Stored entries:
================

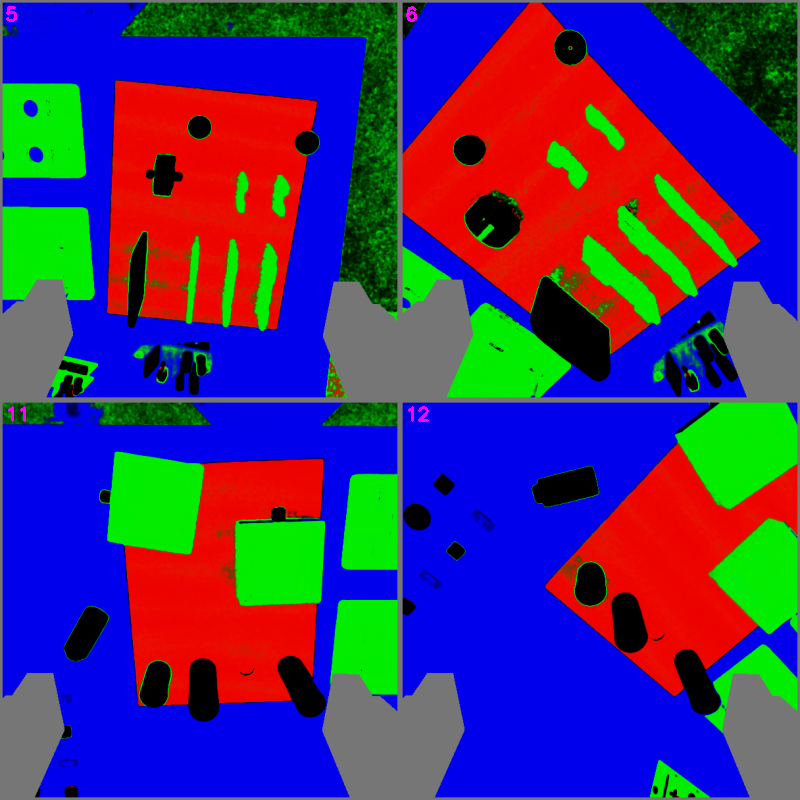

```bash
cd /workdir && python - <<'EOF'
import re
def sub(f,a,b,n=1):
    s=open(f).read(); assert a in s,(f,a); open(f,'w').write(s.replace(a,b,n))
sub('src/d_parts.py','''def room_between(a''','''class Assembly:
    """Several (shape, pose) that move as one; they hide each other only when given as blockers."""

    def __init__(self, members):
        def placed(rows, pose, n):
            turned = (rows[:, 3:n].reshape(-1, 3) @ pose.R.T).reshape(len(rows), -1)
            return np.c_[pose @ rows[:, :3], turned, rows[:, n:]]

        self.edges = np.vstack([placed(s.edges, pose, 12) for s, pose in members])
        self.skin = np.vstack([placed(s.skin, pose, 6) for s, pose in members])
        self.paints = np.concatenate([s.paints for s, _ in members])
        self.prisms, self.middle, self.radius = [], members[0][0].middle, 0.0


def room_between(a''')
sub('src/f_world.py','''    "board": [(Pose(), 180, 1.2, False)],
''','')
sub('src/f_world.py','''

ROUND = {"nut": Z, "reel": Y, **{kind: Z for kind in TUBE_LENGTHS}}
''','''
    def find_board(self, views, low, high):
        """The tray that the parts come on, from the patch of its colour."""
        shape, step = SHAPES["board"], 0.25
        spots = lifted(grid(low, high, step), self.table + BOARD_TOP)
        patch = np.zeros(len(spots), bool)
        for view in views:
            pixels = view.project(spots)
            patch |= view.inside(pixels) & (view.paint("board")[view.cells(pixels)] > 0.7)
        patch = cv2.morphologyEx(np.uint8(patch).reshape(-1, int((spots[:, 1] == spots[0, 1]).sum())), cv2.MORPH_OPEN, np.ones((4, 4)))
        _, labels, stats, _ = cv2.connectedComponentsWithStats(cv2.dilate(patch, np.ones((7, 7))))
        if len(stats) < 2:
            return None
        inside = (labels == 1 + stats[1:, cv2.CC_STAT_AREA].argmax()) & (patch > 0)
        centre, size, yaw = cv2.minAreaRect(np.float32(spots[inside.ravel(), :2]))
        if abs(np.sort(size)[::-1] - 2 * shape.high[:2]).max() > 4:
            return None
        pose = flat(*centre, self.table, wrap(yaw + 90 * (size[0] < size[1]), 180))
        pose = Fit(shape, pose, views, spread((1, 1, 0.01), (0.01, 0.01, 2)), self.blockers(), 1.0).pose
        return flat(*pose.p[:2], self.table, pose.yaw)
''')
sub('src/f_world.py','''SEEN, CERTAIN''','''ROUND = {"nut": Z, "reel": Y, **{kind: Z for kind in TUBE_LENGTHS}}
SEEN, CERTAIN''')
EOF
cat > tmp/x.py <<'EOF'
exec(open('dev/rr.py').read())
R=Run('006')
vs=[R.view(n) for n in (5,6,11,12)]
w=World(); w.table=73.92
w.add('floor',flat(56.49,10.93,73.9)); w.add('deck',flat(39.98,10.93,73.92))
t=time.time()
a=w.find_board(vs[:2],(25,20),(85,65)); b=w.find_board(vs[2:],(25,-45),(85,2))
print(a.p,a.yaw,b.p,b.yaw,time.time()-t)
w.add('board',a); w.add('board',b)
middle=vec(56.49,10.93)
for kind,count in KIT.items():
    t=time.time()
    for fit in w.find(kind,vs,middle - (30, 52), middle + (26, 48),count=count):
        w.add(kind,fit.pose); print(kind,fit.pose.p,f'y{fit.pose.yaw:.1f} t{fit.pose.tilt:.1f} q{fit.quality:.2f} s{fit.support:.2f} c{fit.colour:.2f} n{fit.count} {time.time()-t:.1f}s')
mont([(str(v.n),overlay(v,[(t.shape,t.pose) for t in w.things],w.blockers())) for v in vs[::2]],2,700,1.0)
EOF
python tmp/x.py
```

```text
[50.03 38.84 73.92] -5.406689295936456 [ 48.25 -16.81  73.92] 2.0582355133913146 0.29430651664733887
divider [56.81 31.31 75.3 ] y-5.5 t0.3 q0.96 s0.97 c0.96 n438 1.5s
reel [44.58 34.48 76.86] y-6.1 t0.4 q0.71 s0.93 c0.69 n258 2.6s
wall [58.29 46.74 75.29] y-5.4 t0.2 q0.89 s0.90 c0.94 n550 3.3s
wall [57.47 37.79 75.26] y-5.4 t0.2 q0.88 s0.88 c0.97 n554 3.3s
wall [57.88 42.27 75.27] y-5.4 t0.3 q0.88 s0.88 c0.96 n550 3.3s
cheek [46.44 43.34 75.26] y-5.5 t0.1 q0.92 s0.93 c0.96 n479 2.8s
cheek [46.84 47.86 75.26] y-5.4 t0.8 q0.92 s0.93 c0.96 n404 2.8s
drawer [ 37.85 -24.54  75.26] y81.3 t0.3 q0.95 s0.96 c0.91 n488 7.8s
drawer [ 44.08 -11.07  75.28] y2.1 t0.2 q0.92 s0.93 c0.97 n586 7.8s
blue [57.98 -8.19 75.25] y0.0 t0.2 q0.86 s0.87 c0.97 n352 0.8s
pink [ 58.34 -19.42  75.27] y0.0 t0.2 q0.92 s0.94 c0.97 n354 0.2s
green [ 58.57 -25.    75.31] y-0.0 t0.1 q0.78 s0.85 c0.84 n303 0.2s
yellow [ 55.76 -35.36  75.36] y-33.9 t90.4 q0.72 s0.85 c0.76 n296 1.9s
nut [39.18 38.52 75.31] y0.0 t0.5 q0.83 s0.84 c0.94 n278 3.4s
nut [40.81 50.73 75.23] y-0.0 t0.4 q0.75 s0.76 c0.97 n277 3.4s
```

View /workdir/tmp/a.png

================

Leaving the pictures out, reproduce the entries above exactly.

```bash
cd /workdir && python - <<'EOF'
import re
def sub(f,a,b,n=1):
    s=open(f).read(); assert a in s,(f,a); open(f,'w').write(s.replace(a,b,n))
sub('src/d_parts.py','''def room_between(a''','''class Assembly:
    """Several (shape, pose) that move as one; they hide each other only when given as blockers."""

    def __init__(self, members):
        def placed(rows, pose, n):
            turned = (rows[:, 3:n].reshape(-1, 3) @ pose.R.T).reshape(len(rows), -1)
            return np.c_[pose @ rows[:, :3], turned, rows[:, n:]]

        self.edges = np.vstack([placed(s.edges, pose, 12) for s, pose in members])
        self.skin = np.vstack([placed(s.skin, pose, 6) for s, pose in members])
        self.paints = np.concatenate([s.paints for s, _ in members])
        self.prisms, self.middle, self.radius = [], members[0][0].middle, 0.0


def room_between(a''')
sub('src/f_world.py','''    "board": [(Pose(), 180, 1.2, False)],
''','')
sub('src/f_world.py','''

ROUND = {"nut": Z, "reel": Y, **{kind: Z for kind in TUBE_LENGTHS}}
''','''
    def find_board(self, views, low, high):
        """The tray that the parts come on, from the patch of its colour."""
        shape, step = SHAPES["board"], 0.25
        spots = lifted(grid(low, high, step), self.table + BOARD_TOP)
        patch = np.zeros(len(spots), bool)
        for view in views:
            pixels = view.project(spots)
            patch |= view.inside(pixels) & (view.paint("board")[view.cells(pixels)] > 0.7)
        patch = cv2.morphologyEx(np.uint8(patch).reshape(-1, int((spots[:, 1] == spots[0, 1]).sum())), cv2.MORPH_OPEN, np.ones((4, 4)))
        _, labels, stats, _ = cv2.connectedComponentsWithStats(cv2.dilate(patch, np.ones((7, 7))))
        if len(stats) < 2:
            return None
        inside = (labels == 1 + stats[1:, cv2.CC_STAT_AREA].argmax()) & (patch > 0)
        centre, size, yaw = cv2.minAreaRect(np.float32(spots[inside.ravel(), :2]))
        if abs(np.sort(size)[::-1] - 2 * shape.high[:2]).max() > 4:
            return None
        pose = flat(*centre, self.table, wrap(yaw + 90 * (size[0] < size[1]), 180))
        pose = Fit(shape, pose, views, spread((1, 1, 0.01), (0.01, 0.01, 2)), self.blockers(), 1.0).pose
        return flat(*pose.p[:2], self.table, pose.yaw)
''')
sub('src/f_world.py','''SEEN, CERTAIN''','''ROUND = {"nut": Z, "reel": Y, **{kind: Z for kind in TUBE_LENGTHS}}
SEEN, CERTAIN''')
EOF
cat > tmp/x.py <<'EOF'
exec(open('dev/rr.py').read())
R=Run('006')
vs=[R.view(n) for n in (5,6,11,12)]
w=World(); w.table=73.92
w.add('floor',flat(56.49,10.93,73.9)); w.add('deck',flat(39.98,10.93,73.92))
t=time.time()
a=w.find_board(vs[:2],(25,20),(85,65)); b=w.find_board(vs[2:],(25,-45),(85,2))
print(a.p,a.yaw,b.p,b.yaw,time.time()-t)
w.add('board',a); w.add('board',b)
middle=vec(56.49,10.93)
for kind,count in KIT.items():
    t=time.time()
    for fit in w.find(kind,vs,middle - (30, 52), middle + (26, 48),count=count):
        w.add(kind,fit.pose); print(kind,fit.pose.p,f'y{fit.pose.yaw:.1f} t{fit.pose.tilt:.1f} q{fit.quality:.2f} s{fit.support:.2f} c{fit.colour:.2f} n{fit.count} {time.time()-t:.1f}s')
mont([(str(v.n),overlay(v,[(t.shape,t.pose) for t in w.things],w.blockers())) for v in vs[::2]],2,700,1.0)
EOF
python tmp/x.py
```

```text
[50.03 38.84 73.92] -5.406689295936456 [ 48.25 -16.81  73.92] 2.0582355133913146 0.29430651664733887
divider [56.81 31.31 75.3 ] y-5.5 t0.3 q0.96 s0.97 c0.96 n438 1.5s
reel [44.58 34.48 76.86] y-6.1 t0.4 q0.71 s0.93 c0.69 n258 2.6s
wall [58.29 46.74 75.29] y-5.4 t0.2 q0.89 s0.90 c0.94 n550 3.3s
wall [57.47 37.79 75.26] y-5.4 t0.2 q0.88 s0.88 c0.97 n554 3.3s
wall [57.88 42.27 75.27] y-5.4 t0.3 q0.88 s0.88 c0.96 n550 3.3s
cheek [46.44 43.34 75.26] y-5.5 t0.1 q0.92 s0.93 c0.96 n479 2.8s
cheek [46.84 47.86 75.26] y-5.4 t0.8 q0.92 s0.93 c0.96 n404 2.8s
drawer [ 37.85 -24.54  75.26] y81.3 t0.3 q0.95 s0.96 c0.91 n488 7.8s
drawer [ 44.08 -11.07  75.28] y2.1 t0.2 q0.92 s0.93 c0.97 n586 7.8s
blue [57.98 -8.19 75.25] y0.0 t0.2 q0.86 s0.87 c0.97 n352 0.8s
pink [ 58.34 -19.42  75.27] y0.0 t0.2 q0.92 s0.94 c0.97 n354 0.2s
green [ 58.57 -25.    75.31] y-0.0 t0.1 q0.78 s0.85 c0.84 n303 0.2s
yellow [ 55.76 -35.36  75.36] y-33.9 t90.4 q0.72 s0.85 c0.76 n296 1.9s
nut [39.18 38.52 75.31] y0.0 t0.5 q0.83 s0.84 c0.94 n278 3.4s
nut [40.81 50.73 75.23] y-0.0 t0.4 q0.75 s0.76 c0.97 n277 3.4s
```

View /workdir/tmp/a.png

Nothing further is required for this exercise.